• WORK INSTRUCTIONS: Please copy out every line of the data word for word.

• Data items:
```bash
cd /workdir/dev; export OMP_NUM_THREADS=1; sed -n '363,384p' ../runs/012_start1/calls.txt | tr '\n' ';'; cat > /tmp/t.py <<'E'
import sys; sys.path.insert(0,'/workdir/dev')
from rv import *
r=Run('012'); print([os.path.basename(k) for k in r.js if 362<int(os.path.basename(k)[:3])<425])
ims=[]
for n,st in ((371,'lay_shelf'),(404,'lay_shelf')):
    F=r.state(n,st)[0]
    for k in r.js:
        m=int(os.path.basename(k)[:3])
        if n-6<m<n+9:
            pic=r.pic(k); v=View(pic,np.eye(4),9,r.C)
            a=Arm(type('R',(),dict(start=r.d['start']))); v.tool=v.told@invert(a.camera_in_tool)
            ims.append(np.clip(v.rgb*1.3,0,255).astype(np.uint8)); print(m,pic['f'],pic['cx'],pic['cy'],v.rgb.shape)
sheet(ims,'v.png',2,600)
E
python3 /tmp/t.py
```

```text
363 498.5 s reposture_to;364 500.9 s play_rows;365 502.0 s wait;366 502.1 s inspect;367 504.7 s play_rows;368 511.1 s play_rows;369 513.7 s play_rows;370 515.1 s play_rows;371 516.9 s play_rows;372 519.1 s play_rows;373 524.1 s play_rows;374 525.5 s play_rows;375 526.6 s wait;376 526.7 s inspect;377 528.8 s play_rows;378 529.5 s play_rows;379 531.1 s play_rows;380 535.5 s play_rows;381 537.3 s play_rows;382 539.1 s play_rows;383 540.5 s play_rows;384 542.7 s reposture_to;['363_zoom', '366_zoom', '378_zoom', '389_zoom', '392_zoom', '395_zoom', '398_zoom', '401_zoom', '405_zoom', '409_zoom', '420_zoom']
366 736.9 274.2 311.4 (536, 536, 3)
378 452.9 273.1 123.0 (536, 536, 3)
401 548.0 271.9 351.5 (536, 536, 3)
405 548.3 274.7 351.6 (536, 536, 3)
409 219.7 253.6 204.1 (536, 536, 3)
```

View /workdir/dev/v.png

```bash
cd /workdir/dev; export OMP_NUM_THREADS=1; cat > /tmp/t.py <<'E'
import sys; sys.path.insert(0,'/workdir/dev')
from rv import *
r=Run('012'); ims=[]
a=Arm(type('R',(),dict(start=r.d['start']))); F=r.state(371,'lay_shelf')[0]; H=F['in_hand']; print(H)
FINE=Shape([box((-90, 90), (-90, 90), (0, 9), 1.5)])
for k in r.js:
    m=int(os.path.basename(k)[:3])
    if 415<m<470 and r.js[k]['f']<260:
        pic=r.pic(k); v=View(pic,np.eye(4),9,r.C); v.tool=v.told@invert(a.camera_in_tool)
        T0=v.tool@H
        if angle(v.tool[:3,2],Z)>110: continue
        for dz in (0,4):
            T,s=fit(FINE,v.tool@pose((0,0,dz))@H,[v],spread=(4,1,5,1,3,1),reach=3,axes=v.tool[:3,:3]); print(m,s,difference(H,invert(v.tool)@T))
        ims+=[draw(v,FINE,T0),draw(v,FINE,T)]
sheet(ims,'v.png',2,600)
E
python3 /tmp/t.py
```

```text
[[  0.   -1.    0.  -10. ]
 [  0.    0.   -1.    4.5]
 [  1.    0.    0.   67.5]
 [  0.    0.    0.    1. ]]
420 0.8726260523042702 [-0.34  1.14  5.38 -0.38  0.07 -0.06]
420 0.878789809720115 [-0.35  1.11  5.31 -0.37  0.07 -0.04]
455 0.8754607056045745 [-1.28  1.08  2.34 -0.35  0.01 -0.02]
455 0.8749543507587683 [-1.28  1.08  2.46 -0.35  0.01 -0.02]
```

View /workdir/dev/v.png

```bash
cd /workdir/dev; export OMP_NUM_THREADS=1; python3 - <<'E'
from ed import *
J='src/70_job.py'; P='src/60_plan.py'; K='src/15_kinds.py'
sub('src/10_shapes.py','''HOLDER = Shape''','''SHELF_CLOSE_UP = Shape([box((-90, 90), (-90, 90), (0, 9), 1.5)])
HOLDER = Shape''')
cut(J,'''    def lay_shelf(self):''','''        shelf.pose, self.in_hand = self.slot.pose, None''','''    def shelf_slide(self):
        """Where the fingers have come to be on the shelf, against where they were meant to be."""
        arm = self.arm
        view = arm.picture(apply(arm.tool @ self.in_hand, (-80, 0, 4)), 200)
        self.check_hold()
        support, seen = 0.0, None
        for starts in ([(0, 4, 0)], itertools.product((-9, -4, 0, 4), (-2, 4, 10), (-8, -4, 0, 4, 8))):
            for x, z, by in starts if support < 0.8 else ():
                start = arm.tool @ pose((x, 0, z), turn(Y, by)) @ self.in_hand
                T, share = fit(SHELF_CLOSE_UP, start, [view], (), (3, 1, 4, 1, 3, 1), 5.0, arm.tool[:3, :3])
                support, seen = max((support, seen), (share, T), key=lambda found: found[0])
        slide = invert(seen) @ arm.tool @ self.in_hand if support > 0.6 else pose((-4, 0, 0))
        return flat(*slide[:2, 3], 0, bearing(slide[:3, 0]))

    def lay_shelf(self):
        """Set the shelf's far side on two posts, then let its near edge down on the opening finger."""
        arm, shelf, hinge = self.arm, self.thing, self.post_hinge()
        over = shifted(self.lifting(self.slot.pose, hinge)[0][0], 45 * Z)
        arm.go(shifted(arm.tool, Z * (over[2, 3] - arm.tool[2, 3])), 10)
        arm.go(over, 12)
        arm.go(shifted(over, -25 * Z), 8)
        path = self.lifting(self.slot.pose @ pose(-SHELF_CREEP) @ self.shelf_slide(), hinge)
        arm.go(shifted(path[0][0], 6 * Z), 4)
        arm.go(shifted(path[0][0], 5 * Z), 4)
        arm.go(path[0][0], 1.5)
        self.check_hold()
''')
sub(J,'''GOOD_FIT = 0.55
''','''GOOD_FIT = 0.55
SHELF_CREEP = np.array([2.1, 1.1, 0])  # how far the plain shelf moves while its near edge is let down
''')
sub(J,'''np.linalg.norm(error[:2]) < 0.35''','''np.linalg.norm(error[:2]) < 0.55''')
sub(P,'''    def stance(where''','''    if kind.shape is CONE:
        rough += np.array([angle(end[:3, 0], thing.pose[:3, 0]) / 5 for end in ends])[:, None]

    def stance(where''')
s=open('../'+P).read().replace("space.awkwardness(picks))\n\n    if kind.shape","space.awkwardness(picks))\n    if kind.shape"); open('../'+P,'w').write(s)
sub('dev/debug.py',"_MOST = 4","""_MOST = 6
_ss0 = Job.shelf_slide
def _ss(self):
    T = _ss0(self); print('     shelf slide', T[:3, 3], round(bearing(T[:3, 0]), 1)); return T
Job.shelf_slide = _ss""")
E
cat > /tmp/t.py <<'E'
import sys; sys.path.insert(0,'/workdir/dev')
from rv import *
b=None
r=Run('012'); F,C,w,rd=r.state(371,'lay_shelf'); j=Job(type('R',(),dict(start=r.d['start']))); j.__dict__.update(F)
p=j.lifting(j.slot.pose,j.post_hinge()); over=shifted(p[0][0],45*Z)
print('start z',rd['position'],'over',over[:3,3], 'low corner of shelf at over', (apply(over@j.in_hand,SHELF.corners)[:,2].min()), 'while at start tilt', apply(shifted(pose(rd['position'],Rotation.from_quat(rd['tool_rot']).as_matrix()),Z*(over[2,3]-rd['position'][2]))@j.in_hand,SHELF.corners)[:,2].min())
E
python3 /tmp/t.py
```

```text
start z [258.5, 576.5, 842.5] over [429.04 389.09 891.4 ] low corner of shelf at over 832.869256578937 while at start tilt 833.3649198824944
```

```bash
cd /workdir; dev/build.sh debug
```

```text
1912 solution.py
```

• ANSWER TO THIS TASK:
```bash
cd /workdir/dev; export OMP_NUM_THREADS=1; sed -n '363,384p' ../runs/012_start1/calls.txt | tr '\n' ';'; cat > /tmp/t.py <<'E'
import sys; sys.path.insert(0,'/workdir/dev')
from rv import *
r=Run('012'); print([os.path.basename(k) for k in r.js if 362<int(os.path.basename(k)[:3])<425])
ims=[]
for n,st in ((371,'lay_shelf'),(404,'lay_shelf')):
    F=r.state(n,st)[0]
    for k in r.js:
        m=int(os.path.basename(k)[:3])
        if n-6<m<n+9:
            pic=r.pic(k); v=View(pic,np.eye(4),9,r.C)
            a=Arm(type('R',(),dict(start=r.d['start']))); v.tool=v.told@invert(a.camera_in_tool)
            ims.append(np.clip(v.rgb*1.3,0,255).astype(np.uint8)); print(m,pic['f'],pic['cx'],pic['cy'],v.rgb.shape)
sheet(ims,'v.png',2,600)
E
python3 /tmp/t.py
```

```text
363 498.5 s reposture_to;364 500.9 s play_rows;365 502.0 s wait;366 502.1 s inspect;367 504.7 s play_rows;368 511.1 s play_rows;369 513.7 s play_rows;370 515.1 s play_rows;371 516.9 s play_rows;372 519.1 s play_rows;373 524.1 s play_rows;374 525.5 s play_rows;375 526.6 s wait;376 526.7 s inspect;377 528.8 s play_rows;378 529.5 s play_rows;379 531.1 s play_rows;380 535.5 s play_rows;381 537.3 s play_rows;382 539.1 s play_rows;383 540.5 s play_rows;384 542.7 s reposture_to;['363_zoom', '366_zoom', '378_zoom', '389_zoom', '392_zoom', '395_zoom', '398_zoom', '401_zoom', '405_zoom', '409_zoom', '420_zoom']
366 736.9 274.2 311.4 (536, 536, 3)
378 452.9 273.1 123.0 (536, 536, 3)
401 548.0 271.9 351.5 (536, 536, 3)
405 548.3 274.7 351.6 (536, 536, 3)
409 219.7 253.6 204.1 (536, 536, 3)
```

View /workdir/dev/v.png

```bash
cd /workdir/dev; export OMP_NUM_THREADS=1; cat > /tmp/t.py <<'E'
import sys; sys.path.insert(0,'/workdir/dev')
from rv import *
r=Run('012'); ims=[]
a=Arm(type('R',(),dict(start=r.d['start']))); F=r.state(371,'lay_shelf')[0]; H=F['in_hand']; print(H)
FINE=Shape([box((-90, 90), (-90, 90), (0, 9), 1.5)])
for k in r.js:
    m=int(os.path.basename(k)[:3])
    if 415<m<470 and r.js[k]['f']<260:
        pic=r.pic(k); v=View(pic,np.eye(4),9,r.C); v.tool=v.told@invert(a.camera_in_tool)
        T0=v.tool@H
        if angle(v.tool[:3,2],Z)>110: continue
        for dz in (0,4):
            T,s=fit(FINE,v.tool@pose((0,0,dz))@H,[v],spread=(4,1,5,1,3,1),reach=3,axes=v.tool[:3,:3]); print(m,s,difference(H,invert(v.tool)@T))
        ims+=[draw(v,FINE,T0),draw(v,FINE,T)]
sheet(ims,'v.png',2,600)
E
python3 /tmp/t.py
```

```text
[[  0.   -1.    0.  -10. ]
 [  0.    0.   -1.    4.5]
 [  1.    0.    0.   67.5]
 [  0.    0.    0.    1. ]]
420 0.8726260523042702 [-0.34  1.14  5.38 -0.38  0.07 -0.06]
420 0.878789809720115 [-0.35  1.11  5.31 -0.37  0.07 -0.04]
455 0.8754607056045745 [-1.28  1.08  2.34 -0.35  0.01 -0.02]
455 0.8749543507587683 [-1.28  1.08  2.46 -0.35  0.01 -0.02]
```

View /workdir/dev/v.png

```bash
cd /workdir/dev; export OMP_NUM_THREADS=1; python3 - <<'E'
from ed import *
J='src/70_job.py'; P='src/60_plan.py'; K='src/15_kinds.py'
sub('src/10_shapes.py','''HOLDER = Shape''','''SHELF_CLOSE_UP = Shape([box((-90, 90), (-90, 90), (0, 9), 1.5)])
HOLDER = Shape''')
cut(J,'''    def lay_shelf(self):''','''        shelf.pose, self.in_hand = self.slot.pose, None''','''    def shelf_slide(self):
        """Where the fingers have come to be on the shelf, against where they were meant to be."""
        arm = self.arm
        view = arm.picture(apply(arm.tool @ self.in_hand, (-80, 0, 4)), 200)
        self.check_hold()
        support, seen = 0.0, None
        for starts in ([(0, 4, 0)], itertools.product((-9, -4, 0, 4), (-2, 4, 10), (-8, -4, 0, 4, 8))):
            for x, z, by in starts if support < 0.8 else ():
                start = arm.tool @ pose((x, 0, z), turn(Y, by)) @ self.in_hand
                T, share = fit(SHELF_CLOSE_UP, start, [view], (), (3, 1, 4, 1, 3, 1), 5.0, arm.tool[:3, :3])
                support, seen = max((support, seen), (share, T), key=lambda found: found[0])
        slide = invert(seen) @ arm.tool @ self.in_hand if support > 0.6 else pose((-4, 0, 0))
        return flat(*slide[:2, 3], 0, bearing(slide[:3, 0]))

    def lay_shelf(self):
        """Set the shelf's far side on two posts, then let its near edge down on the opening finger."""
        arm, shelf, hinge = self.arm, self.thing, self.post_hinge()
        over = shifted(self.lifting(self.slot.pose, hinge)[0][0], 45 * Z)
        arm.go(shifted(arm.tool, Z * (over[2, 3] - arm.tool[2, 3])), 10)
        arm.go(over, 12)
        arm.go(shifted(over, -25 * Z), 8)
        path = self.lifting(self.slot.pose @ pose(-SHELF_CREEP) @ self.shelf_slide(), hinge)
        arm.go(shifted(path[0][0], 6 * Z), 4)
        arm.go(shifted(path[0][0], 5 * Z), 4)
        arm.go(path[0][0], 1.5)
        self.check_hold()
''')
sub(J,'''GOOD_FIT = 0.55
''','''GOOD_FIT = 0.55
SHELF_CREEP = np.array([2.1, 1.1, 0])  # how far the plain shelf moves while its near edge is let down
''')
sub(J,'''np.linalg.norm(error[:2]) < 0.35''','''np.linalg.norm(error[:2]) < 0.55''')
sub(P,'''    def stance(where''','''    if kind.shape is CONE:
        rough += np.array([angle(end[:3, 0], thing.pose[:3, 0]) / 5 for end in ends])[:, None]

    def stance(where''')
s=open('../'+P).read().replace("space.awkwardness(picks))\n\n    if kind.shape","space.awkwardness(picks))\n    if kind.shape"); open('../'+P,'w').write(s)
sub('dev/debug.py',"_MOST = 4","""_MOST = 6
_ss0 = Job.shelf_slide
def _ss(self):
    T = _ss0(self); print('     shelf slide', T[:3, 3], round(bearing(T[:3, 0]), 1)); return T
Job.shelf_slide = _ss""")
E
cat > /tmp/t.py <<'E'
import sys; sys.path.insert(0,'/workdir/dev')
from rv import *
b=None
r=Run('012'); F,C,w,rd=r.state(371,'lay_shelf'); j=Job(type('R',(),dict(start=r.d['start']))); j.__dict__.update(F)
p=j.lifting(j.slot.pose,j.post_hinge()); over=shifted(p[0][0],45*Z)
print('start z',rd['position'],'over',over[:3,3], 'low corner of shelf at over', (apply(over@j.in_hand,SHELF.corners)[:,2].min()), 'while at start tilt', apply(shifted(pose(rd['position'],Rotation.from_quat(rd['tool_rot']).as_matrix()),Z*(over[2,3]-rd['position'][2]))@j.in_hand,SHELF.corners)[:,2].min())
E
python3 /tmp/t.py
```

```text
start z [258.5, 576.5, 842.5] over [429.04 389.09 891.4 ] low corner of shelf at over 832.869256578937 while at start tilt 833.3649198824944
```

```bash
cd /workdir; dev/build.sh debug
```

```text
1912 solution.py
```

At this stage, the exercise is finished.